Mes réserves ne tiennent pas à des considérations analogues à celles qu'a exposées notre collègue socialiste, qui a insisté sur le caractère social de ce moyen de paiement ; elles sont plutôt inspirées par un souci de protection. En effet, le texte est bien vague : « Cet établissement public est chargé de promouvoir et diffuser le titre nominatif "chèques-vacances" en France et à l'étranger. A cette fin, il est autorisé à conclure des conventions de partenariat avec des entreprises ou organismes susceptibles d'en assurer la plus large diffusion. »
Cela mériterait tout de même d'être étudié d'un peu plus près. Un certain nombre de précautions me paraissant s'imposer pour éviter que des conventions soient signées avec n'importe qui, faute de quoi on risquerait de voir naître des difficultés ou même de déplorer des « magouillages ». Or ce serait très ennuyeux à la fois pour les intéressés et pour l'image du chèque-vacances.
Par conséquent, je souhaiterais que, au cours de la navette, cette notion d'entreprises ou d'organismes susceptibles d'assurer la diffusion des chèques-vacances soit encadrée de manière plus précise.

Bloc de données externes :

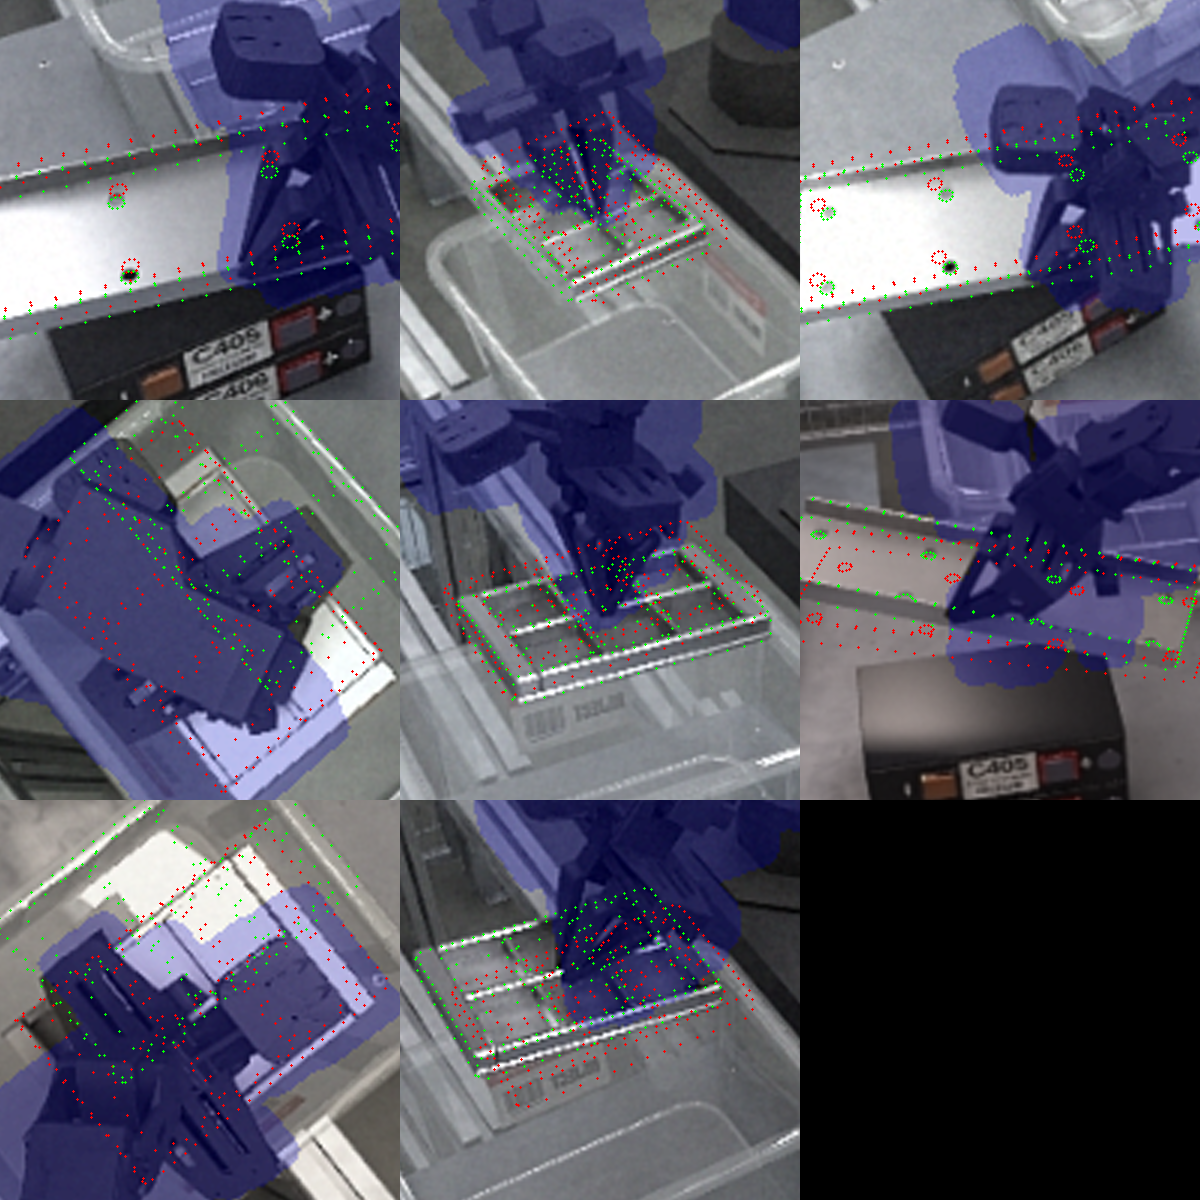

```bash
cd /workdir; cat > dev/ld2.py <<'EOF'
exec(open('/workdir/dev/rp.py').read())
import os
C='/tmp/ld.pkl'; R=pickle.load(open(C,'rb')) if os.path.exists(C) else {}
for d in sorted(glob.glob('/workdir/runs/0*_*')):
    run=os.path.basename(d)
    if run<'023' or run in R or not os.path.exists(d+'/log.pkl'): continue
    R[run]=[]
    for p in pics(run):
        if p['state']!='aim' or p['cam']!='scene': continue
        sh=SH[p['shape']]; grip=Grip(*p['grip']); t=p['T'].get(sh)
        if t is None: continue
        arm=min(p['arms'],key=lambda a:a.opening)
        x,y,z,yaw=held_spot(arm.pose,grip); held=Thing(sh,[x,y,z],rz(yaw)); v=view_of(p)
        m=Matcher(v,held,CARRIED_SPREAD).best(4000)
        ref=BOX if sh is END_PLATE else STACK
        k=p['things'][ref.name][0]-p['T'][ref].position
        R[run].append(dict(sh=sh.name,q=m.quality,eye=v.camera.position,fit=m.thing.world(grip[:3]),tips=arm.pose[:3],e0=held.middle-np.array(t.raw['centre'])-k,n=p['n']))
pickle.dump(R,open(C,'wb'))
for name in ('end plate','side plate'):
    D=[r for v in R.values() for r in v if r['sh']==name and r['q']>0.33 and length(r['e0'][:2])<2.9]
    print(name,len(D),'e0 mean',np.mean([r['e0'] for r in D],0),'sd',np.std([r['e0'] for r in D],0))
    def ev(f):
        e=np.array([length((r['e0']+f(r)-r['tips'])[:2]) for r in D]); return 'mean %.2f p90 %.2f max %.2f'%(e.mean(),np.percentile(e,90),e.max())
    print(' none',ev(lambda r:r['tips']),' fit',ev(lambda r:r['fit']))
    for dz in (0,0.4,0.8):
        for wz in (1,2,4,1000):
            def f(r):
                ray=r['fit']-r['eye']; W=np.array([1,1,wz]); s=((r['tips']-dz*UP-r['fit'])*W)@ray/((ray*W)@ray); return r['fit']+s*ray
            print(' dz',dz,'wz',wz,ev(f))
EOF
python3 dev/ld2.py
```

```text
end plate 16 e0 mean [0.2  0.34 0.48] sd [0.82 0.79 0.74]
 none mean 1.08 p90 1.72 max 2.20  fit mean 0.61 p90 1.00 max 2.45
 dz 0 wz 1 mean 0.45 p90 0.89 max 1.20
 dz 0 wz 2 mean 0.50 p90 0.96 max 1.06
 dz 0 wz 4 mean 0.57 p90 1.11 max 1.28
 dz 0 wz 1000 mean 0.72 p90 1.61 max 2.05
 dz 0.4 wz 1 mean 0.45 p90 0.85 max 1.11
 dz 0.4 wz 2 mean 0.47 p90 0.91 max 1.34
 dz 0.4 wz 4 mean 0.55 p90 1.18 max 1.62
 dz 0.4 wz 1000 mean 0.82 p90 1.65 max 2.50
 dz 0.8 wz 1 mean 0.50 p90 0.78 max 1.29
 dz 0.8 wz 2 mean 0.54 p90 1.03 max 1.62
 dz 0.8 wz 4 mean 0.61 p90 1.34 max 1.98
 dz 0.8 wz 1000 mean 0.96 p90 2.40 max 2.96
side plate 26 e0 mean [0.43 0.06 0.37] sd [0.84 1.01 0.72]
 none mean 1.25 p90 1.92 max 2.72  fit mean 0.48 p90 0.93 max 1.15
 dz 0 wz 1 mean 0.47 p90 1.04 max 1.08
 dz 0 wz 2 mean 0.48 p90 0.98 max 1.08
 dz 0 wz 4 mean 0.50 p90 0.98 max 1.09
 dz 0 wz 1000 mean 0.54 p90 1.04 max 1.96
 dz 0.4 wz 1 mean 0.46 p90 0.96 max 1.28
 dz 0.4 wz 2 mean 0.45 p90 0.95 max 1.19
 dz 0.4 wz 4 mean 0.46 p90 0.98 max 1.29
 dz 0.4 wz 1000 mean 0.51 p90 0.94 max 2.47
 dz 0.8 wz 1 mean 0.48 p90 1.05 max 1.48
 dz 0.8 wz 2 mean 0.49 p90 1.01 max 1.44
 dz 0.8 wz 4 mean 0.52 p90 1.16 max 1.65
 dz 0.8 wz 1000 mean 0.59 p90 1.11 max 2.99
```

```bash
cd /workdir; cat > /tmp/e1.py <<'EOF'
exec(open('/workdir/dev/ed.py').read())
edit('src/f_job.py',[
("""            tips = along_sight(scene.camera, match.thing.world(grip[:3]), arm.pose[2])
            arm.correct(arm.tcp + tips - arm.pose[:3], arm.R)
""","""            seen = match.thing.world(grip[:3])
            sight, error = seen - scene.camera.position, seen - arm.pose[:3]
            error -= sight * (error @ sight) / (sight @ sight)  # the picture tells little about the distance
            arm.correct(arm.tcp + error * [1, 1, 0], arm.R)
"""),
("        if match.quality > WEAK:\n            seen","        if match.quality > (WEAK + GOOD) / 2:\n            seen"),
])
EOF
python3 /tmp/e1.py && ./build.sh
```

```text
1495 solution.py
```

C'est la raison pour laquelle je m'abstiendrai à ce stade de la discussion.
M. le président. Personne ne demande plus la parole ?...
Je mets aux voix l'amendement n° 6, repoussé par le Gouvernement.

(L'amendement est adopté.)
M. le président. En conséquence, un article additionnel ainsi rédigé est inséré dans le projet de loi, après l'article 5.